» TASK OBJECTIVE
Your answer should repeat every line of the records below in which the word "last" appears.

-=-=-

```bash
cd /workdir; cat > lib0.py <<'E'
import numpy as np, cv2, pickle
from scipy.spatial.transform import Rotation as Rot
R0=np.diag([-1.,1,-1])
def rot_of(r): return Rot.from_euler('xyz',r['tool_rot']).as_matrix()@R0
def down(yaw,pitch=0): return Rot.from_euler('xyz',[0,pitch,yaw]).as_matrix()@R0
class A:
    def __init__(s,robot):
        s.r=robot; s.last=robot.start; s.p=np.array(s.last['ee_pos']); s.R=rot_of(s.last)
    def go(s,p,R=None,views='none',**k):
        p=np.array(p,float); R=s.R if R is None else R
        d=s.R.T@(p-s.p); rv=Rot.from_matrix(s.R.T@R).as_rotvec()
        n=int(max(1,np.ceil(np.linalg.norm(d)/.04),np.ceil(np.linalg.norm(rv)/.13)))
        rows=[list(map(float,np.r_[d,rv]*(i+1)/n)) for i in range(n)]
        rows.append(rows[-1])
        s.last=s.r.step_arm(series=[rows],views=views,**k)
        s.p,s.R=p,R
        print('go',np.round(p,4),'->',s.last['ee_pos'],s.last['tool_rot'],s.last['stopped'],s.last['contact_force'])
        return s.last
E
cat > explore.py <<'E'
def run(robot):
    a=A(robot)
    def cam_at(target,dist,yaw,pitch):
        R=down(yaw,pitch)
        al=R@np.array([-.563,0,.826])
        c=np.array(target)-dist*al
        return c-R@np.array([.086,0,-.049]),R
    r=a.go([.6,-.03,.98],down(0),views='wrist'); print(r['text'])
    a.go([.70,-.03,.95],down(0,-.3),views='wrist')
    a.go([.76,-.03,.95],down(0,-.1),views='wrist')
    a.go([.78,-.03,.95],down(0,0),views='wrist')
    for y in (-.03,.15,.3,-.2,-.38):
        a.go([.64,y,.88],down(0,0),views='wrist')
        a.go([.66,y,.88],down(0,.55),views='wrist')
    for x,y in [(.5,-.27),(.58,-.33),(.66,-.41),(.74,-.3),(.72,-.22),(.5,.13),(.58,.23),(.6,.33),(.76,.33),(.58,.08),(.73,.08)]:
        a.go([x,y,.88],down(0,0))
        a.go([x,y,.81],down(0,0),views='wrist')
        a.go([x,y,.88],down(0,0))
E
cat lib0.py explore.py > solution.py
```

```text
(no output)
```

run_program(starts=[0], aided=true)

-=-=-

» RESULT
        s.r=robot; s.last=robot.start; s.p=np.array(s.last['ee_pos']); s.R=rot_of(s.last)
        s.last=s.r.step_arm(series=[rows],views=views,**k)
        print('go',np.round(p,4),'->',s.last['ee_pos'],s.last['tool_rot'],s.last['stopped'],s.last['contact_force'])
        return s.last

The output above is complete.